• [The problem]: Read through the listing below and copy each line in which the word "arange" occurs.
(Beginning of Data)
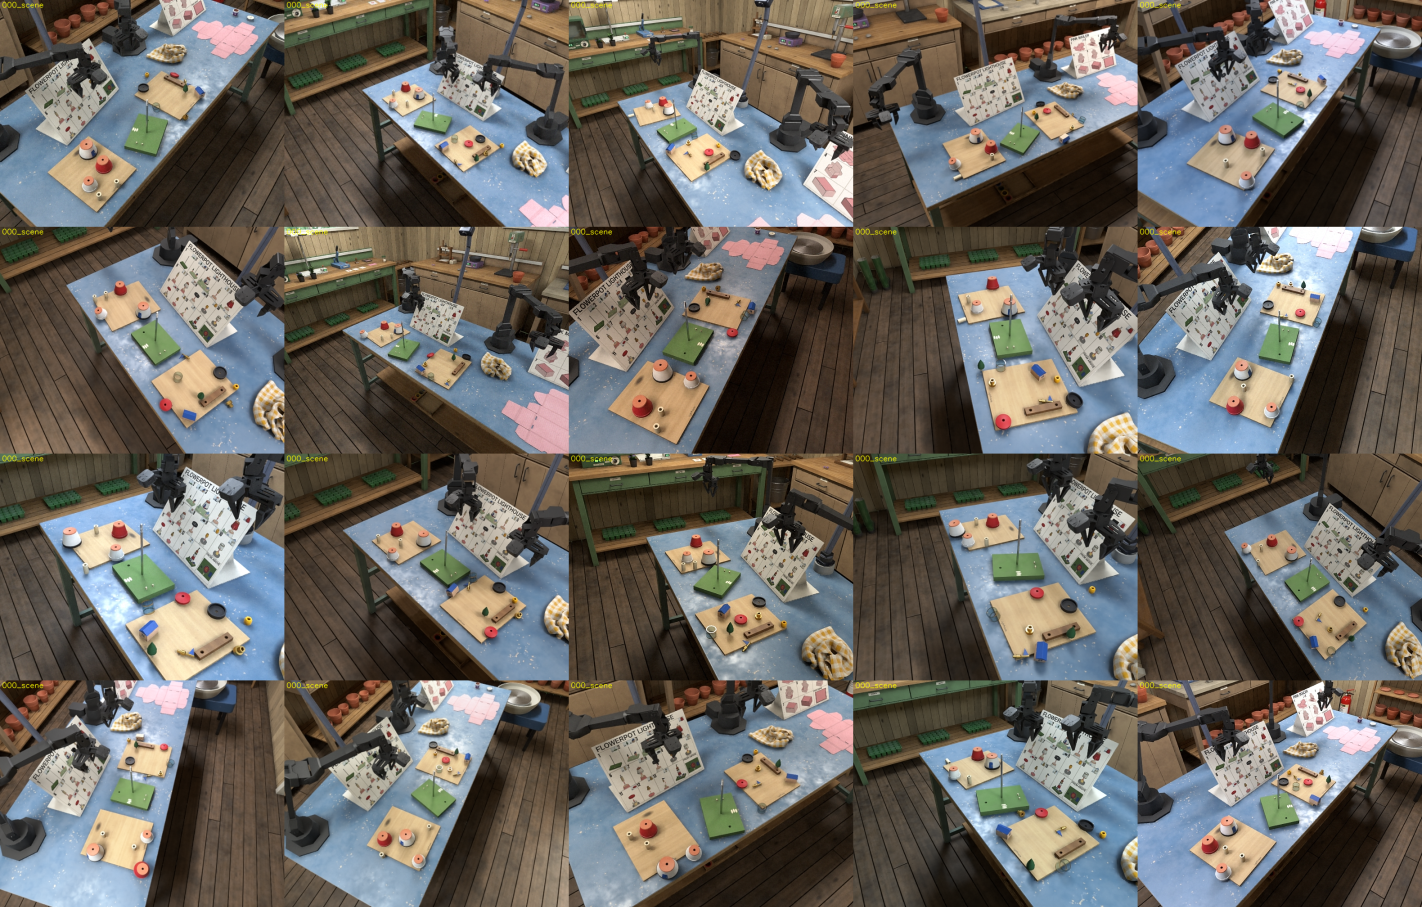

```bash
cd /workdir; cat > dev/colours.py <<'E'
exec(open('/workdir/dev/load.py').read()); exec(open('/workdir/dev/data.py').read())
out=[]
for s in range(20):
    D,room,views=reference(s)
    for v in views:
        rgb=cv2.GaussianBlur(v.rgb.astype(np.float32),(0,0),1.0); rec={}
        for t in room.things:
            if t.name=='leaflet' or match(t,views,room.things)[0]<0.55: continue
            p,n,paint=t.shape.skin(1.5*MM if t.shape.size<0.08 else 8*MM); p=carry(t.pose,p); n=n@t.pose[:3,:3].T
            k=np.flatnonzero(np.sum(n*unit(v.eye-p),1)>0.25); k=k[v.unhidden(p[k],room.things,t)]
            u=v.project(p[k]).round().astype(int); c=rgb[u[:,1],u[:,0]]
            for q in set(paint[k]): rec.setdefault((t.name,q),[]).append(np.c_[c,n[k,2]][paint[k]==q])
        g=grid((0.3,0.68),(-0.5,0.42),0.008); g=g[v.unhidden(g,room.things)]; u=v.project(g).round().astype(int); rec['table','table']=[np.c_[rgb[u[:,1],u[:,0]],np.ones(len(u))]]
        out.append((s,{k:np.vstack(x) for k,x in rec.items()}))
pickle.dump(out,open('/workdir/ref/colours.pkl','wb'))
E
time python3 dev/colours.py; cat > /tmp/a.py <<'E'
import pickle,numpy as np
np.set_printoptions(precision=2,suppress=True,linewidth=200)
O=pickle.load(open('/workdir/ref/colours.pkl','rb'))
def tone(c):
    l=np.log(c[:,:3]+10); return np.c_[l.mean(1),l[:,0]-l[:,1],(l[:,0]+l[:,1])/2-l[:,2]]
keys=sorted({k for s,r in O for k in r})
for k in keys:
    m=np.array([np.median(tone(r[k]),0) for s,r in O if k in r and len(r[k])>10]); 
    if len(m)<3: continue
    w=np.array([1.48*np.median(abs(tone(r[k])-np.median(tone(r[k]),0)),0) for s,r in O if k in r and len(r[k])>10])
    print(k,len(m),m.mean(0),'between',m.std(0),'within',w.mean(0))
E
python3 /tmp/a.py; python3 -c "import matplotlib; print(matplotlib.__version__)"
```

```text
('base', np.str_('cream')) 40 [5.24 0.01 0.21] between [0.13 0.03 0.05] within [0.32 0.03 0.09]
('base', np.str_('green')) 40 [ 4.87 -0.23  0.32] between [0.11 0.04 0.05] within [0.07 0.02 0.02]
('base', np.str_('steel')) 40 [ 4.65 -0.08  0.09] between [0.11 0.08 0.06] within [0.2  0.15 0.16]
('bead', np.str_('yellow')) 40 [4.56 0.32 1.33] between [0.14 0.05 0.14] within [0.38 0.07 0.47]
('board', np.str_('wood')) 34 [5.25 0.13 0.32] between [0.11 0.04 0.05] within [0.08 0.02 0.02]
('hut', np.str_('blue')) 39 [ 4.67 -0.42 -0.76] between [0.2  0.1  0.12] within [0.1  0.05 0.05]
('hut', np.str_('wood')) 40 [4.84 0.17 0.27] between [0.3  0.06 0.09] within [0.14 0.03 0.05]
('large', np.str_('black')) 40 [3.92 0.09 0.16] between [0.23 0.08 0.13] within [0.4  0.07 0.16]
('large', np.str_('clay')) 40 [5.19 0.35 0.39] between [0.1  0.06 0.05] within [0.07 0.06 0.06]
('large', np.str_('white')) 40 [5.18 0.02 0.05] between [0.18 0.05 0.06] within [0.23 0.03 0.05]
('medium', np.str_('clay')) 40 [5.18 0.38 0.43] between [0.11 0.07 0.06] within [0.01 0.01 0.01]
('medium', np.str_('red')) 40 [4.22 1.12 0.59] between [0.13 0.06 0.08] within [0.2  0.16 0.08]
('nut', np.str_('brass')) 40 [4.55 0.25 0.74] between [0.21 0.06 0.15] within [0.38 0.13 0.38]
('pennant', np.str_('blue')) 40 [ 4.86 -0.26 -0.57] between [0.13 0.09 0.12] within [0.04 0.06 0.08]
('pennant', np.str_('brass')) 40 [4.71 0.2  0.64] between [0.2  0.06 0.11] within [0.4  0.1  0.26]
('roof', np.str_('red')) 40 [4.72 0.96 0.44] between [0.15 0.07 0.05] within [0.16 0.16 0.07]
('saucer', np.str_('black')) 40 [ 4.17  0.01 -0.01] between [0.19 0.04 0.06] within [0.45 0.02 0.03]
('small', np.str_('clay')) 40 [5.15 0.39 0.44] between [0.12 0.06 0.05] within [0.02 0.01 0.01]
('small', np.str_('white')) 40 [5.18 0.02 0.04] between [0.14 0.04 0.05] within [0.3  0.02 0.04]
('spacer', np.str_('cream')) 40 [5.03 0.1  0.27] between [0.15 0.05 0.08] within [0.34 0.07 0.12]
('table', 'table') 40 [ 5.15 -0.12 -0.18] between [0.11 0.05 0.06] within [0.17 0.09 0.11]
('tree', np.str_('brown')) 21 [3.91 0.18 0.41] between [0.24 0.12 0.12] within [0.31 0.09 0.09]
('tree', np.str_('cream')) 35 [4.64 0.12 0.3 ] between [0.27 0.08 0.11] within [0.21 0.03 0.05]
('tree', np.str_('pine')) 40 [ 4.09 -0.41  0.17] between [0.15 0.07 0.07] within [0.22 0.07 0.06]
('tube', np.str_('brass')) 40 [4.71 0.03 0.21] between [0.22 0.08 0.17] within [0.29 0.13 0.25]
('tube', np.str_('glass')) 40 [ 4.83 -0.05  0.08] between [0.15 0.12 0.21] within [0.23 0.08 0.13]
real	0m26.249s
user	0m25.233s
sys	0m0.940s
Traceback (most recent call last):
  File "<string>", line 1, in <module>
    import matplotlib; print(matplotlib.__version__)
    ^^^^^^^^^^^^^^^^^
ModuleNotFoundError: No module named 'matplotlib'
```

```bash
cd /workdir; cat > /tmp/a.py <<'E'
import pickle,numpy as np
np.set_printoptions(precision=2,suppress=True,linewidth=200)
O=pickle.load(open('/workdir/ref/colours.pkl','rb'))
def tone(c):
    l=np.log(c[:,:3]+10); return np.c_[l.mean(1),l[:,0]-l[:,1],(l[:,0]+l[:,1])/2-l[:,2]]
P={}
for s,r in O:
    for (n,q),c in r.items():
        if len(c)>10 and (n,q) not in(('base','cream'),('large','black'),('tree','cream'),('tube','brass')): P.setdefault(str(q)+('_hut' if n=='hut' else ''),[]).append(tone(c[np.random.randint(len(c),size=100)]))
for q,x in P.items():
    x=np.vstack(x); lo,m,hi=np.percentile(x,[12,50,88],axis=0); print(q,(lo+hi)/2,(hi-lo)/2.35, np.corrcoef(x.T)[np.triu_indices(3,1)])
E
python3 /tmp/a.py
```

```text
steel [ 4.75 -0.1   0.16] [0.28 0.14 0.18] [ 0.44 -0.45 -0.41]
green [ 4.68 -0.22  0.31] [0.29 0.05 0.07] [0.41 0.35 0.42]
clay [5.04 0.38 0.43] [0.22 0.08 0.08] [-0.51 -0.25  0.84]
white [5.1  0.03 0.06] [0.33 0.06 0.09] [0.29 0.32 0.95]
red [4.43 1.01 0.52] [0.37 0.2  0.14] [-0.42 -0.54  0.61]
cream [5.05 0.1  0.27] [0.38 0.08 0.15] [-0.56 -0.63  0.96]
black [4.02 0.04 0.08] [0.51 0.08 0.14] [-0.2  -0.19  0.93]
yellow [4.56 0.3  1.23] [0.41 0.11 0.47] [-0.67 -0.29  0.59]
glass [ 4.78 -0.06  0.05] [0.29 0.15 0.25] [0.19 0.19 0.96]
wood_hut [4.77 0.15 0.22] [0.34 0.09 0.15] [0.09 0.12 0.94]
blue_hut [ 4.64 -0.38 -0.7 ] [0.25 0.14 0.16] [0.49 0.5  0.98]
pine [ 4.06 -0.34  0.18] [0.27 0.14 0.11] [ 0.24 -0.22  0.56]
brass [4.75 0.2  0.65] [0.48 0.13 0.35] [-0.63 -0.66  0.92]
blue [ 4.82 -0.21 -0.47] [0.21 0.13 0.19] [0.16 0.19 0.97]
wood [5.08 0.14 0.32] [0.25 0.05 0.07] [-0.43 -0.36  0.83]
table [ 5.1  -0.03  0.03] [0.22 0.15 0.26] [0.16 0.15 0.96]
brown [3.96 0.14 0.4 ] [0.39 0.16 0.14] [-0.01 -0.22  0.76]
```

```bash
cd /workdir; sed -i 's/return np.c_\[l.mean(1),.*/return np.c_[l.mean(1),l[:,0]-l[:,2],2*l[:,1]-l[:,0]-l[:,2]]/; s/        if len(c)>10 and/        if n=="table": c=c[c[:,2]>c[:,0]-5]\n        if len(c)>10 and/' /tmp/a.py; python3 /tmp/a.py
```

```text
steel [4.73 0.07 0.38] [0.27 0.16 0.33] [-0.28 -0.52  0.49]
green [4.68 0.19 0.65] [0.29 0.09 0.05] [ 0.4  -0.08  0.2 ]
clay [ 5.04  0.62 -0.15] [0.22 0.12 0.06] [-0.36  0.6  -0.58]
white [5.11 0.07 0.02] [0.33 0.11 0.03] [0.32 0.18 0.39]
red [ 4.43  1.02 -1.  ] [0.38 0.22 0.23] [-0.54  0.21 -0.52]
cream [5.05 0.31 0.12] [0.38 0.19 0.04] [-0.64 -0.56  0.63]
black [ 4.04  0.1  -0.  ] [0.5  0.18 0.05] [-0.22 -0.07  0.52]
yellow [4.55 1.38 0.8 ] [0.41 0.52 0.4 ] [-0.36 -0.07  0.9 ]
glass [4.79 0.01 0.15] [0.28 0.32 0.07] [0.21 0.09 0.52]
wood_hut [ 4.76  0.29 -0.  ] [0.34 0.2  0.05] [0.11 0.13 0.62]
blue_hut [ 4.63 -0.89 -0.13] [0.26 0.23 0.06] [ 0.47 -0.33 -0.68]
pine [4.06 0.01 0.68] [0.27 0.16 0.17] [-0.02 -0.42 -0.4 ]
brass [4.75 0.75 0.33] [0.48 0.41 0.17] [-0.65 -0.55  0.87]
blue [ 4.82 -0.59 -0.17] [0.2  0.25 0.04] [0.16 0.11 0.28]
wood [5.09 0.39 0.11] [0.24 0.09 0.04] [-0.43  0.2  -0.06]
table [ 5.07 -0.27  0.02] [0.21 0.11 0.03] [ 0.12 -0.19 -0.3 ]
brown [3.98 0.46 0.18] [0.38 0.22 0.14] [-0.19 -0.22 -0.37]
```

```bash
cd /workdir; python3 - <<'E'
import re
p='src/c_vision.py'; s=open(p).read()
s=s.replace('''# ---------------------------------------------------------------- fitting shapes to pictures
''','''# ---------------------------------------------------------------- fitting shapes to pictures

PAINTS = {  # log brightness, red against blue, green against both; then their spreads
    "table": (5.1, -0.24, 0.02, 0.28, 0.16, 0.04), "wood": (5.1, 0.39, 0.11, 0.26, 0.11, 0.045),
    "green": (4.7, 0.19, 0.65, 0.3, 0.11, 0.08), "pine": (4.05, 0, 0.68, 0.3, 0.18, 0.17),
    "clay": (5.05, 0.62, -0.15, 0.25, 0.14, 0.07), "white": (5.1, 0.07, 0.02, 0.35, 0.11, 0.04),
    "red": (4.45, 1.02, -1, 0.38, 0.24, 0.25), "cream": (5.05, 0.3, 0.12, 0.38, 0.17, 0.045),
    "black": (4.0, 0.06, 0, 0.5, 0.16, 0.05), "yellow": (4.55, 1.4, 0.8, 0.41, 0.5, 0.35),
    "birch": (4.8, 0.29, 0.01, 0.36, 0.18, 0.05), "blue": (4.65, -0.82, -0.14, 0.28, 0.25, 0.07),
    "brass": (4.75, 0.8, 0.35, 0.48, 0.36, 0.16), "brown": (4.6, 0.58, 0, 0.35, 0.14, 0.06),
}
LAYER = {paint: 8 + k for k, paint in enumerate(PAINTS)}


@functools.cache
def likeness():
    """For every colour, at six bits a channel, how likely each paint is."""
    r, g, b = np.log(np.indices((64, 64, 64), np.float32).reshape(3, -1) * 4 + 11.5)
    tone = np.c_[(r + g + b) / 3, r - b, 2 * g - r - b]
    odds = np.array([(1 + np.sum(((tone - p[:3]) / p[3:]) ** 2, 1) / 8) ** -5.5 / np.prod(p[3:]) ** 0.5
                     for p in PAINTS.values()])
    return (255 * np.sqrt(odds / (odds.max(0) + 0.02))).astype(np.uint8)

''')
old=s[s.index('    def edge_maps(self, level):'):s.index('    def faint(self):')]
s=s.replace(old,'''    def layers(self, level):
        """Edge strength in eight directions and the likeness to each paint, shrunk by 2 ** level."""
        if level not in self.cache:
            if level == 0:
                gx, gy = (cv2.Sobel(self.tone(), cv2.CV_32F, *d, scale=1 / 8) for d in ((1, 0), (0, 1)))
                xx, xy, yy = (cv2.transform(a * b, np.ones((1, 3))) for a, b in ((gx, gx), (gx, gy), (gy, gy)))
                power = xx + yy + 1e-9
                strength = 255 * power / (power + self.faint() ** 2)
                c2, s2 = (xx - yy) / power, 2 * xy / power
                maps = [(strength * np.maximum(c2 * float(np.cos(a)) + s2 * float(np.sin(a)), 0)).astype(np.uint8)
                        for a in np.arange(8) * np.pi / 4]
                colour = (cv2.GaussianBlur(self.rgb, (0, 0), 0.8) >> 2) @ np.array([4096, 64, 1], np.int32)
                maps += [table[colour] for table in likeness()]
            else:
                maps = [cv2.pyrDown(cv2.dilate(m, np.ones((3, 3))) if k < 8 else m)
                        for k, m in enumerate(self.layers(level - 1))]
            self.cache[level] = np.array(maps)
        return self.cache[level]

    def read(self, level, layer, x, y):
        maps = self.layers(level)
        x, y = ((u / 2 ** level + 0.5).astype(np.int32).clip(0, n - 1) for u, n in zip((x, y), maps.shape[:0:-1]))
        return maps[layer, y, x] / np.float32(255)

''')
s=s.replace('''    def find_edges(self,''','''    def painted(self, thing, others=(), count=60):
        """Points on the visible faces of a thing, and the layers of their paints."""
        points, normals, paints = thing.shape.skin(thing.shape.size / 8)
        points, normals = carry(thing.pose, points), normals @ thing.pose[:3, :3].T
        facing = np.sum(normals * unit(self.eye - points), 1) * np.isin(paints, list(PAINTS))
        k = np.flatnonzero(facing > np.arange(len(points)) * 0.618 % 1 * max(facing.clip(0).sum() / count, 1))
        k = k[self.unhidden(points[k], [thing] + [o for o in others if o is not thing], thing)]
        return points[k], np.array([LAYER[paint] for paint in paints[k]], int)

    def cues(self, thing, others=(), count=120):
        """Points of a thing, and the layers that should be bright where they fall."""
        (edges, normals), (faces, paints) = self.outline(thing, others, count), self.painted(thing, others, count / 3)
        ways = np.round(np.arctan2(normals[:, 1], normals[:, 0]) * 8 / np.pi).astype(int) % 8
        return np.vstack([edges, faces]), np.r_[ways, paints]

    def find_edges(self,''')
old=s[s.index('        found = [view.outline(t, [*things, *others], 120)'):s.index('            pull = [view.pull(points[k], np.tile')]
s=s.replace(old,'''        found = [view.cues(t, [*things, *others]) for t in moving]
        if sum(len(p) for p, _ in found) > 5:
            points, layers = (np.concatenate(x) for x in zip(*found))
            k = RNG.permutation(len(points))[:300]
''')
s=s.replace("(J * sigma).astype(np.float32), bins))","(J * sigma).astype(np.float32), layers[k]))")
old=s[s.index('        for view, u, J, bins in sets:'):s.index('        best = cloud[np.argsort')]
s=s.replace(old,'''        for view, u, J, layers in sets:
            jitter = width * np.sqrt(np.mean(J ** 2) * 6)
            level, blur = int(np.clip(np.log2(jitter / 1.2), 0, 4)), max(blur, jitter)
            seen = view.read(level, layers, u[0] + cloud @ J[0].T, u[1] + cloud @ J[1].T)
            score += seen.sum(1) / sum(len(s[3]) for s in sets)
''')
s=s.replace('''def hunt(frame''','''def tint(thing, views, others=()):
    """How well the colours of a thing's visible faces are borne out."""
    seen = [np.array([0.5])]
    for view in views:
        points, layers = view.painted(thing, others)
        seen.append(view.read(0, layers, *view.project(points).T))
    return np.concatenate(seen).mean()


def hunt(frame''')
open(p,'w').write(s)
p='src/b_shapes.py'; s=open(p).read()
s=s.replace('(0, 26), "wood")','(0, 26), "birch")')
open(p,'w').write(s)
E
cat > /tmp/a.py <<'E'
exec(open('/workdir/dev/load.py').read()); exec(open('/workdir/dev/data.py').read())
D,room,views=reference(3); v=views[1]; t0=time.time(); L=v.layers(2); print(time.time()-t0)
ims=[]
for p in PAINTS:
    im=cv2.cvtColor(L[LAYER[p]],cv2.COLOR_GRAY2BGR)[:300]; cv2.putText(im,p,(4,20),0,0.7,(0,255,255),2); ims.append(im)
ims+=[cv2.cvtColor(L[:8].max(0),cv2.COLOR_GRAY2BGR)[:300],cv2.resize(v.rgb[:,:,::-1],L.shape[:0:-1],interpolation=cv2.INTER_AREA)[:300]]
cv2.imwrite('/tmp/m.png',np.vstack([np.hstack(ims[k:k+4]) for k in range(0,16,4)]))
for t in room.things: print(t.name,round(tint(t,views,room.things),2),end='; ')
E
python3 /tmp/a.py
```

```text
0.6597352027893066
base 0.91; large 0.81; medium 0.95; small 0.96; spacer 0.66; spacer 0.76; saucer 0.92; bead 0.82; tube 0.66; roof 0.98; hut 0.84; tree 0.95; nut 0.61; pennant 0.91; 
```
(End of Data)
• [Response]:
                        for a in np.arange(8) * np.pi / 4]
        k = np.flatnonzero(facing > np.arange(len(points)) * 0.618 % 1 * max(facing.clip(0).sum() / count, 1))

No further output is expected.